Dengan pesanan seperti itu pihaknya bisa menarik omzet perhari sekitar Rp7-10 juta. Sareh tidak sendiri dalam mengerjakan pesanan tersebut, ada setidaknya 8 orang pekerja yang ikut membantu dalam produksinya.
Sareh menuturkan saat ini mulai kesulitan dalam memperoleh bahan baku terutama untuk mika ditambah harganya yang juga mulai merangkak naik. Hal tersebut disebabkan adanya beberapa daerah pemasok yang masih terhambat karena adanya PSBB. Selain itu perajin face shield pun sekarang sudah mulai menjamur di berbagai daerah.

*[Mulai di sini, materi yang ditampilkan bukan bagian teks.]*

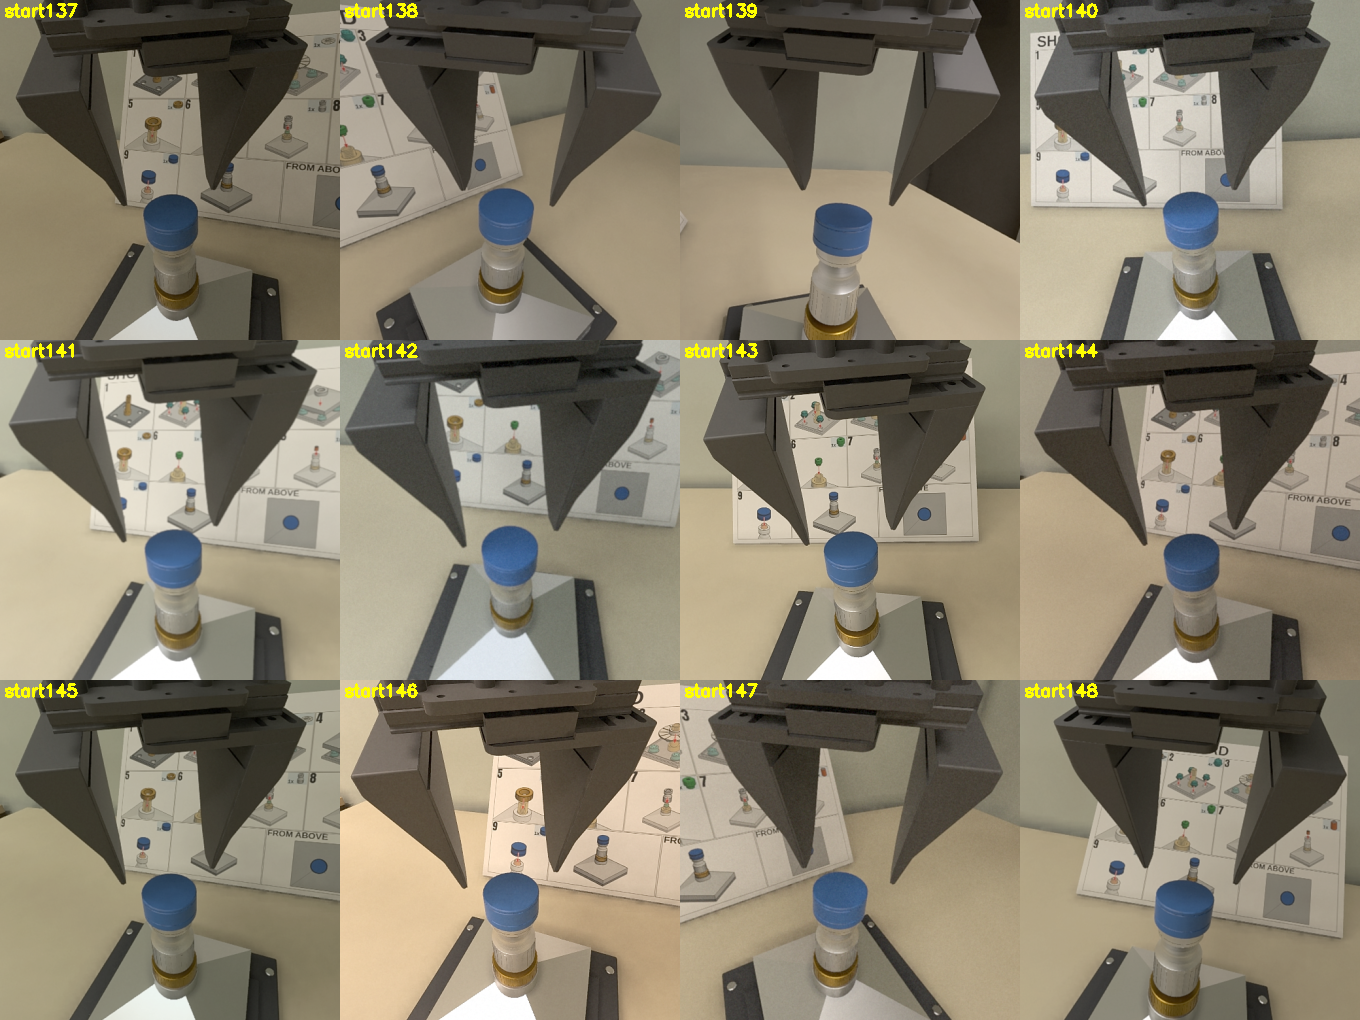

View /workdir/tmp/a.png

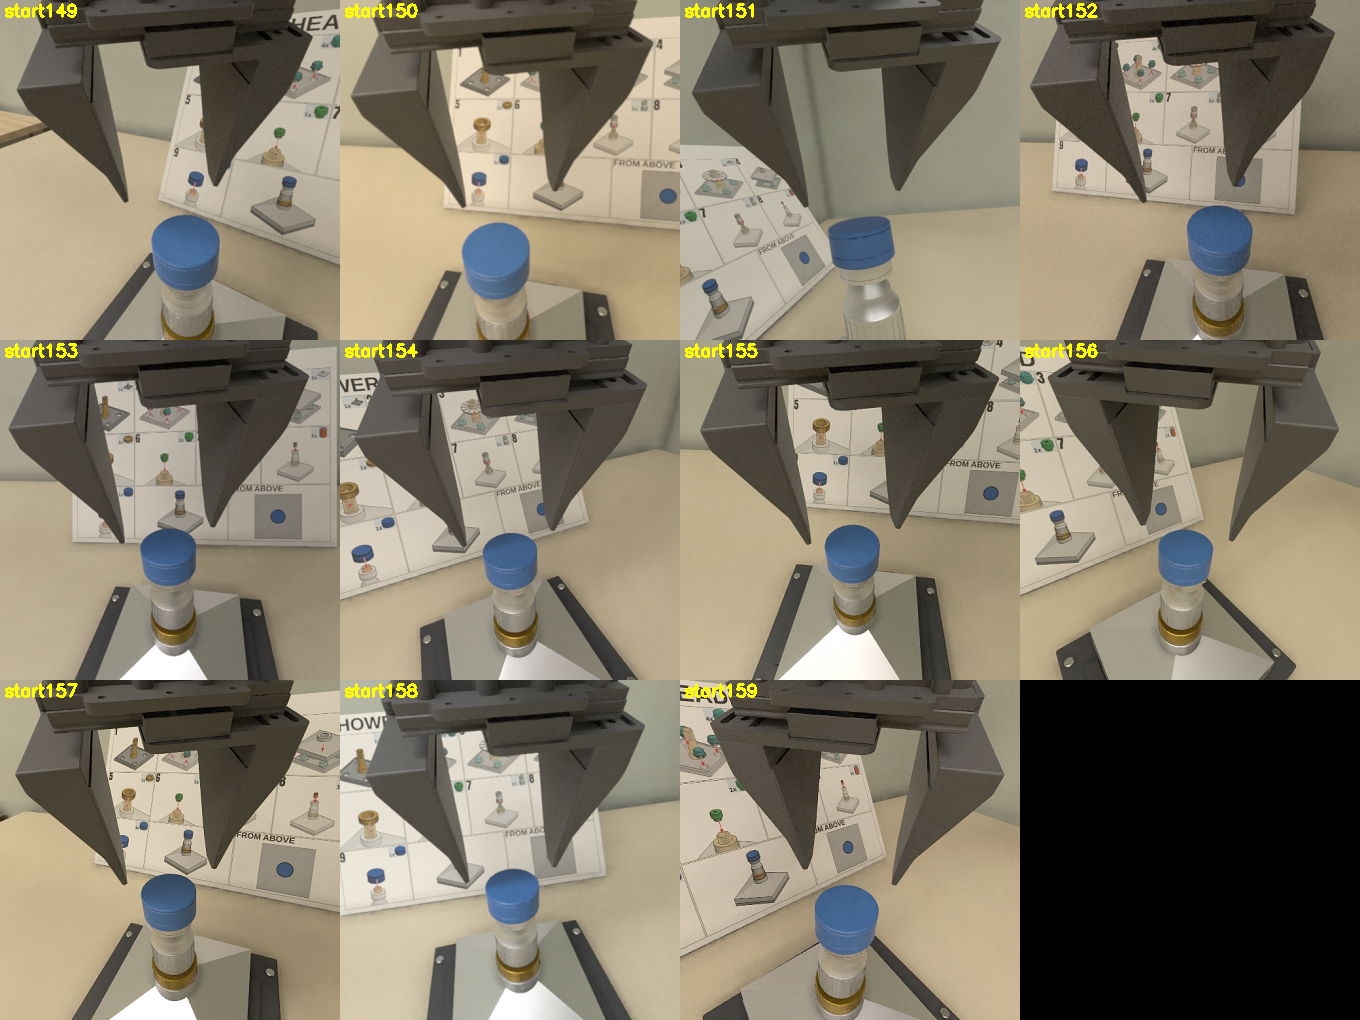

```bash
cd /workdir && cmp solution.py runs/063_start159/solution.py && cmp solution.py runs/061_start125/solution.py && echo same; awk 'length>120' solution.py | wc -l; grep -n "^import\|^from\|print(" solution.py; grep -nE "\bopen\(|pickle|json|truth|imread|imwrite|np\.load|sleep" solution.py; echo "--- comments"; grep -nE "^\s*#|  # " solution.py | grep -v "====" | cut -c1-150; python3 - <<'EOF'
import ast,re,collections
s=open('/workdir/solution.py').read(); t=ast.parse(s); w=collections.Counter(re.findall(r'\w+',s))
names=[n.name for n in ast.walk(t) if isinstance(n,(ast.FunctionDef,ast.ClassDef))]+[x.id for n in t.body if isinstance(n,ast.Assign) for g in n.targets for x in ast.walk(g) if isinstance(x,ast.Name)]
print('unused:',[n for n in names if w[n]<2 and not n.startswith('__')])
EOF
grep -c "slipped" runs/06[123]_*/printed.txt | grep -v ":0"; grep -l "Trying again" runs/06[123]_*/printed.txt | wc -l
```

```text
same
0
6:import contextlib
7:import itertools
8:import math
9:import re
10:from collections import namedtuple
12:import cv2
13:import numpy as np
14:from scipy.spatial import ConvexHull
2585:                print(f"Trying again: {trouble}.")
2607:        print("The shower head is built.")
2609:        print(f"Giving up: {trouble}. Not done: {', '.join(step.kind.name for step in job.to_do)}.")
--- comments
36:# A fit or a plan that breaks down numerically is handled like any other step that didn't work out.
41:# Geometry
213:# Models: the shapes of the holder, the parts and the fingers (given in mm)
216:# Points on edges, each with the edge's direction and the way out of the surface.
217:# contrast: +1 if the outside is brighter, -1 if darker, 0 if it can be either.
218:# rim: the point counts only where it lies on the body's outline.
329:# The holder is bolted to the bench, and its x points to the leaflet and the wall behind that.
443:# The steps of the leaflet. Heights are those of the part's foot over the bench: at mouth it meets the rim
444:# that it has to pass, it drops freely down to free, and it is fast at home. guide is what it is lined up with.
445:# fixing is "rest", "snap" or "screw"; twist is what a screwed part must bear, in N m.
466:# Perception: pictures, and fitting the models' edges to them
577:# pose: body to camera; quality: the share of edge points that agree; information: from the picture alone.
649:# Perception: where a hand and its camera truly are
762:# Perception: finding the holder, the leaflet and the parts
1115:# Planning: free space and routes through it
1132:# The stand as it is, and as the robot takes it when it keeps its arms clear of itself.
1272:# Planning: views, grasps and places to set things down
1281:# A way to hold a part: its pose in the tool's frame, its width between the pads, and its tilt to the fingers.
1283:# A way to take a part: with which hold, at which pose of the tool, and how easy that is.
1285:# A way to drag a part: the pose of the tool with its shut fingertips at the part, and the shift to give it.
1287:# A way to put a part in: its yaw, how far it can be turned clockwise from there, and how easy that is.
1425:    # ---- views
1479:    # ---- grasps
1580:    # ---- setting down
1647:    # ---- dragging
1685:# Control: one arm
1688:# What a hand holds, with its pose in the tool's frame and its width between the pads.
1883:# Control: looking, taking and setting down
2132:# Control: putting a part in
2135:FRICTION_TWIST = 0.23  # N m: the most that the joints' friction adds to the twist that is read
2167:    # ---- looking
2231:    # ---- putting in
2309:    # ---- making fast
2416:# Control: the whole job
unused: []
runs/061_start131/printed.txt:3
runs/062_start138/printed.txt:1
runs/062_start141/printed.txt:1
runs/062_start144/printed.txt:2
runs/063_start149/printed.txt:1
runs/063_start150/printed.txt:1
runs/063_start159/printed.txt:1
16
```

Salah satu pembeli face shield yang sekaligus sebagai Jawatan Kemakmuran di Kapanewon Nanggulan, Kristina Esti Winarni mengatakan kualitas face shield produksi Sareh ini sudah sesuai dengan standar yang ada. Selain itu harganya juga terjangkau jika dibandingkan dengan harga di luar.
"Saya beli untuk para pegawai yang berhadapan langsung dengan banyak orang. Sebagai langkah antisipasif saja," ujar Esti.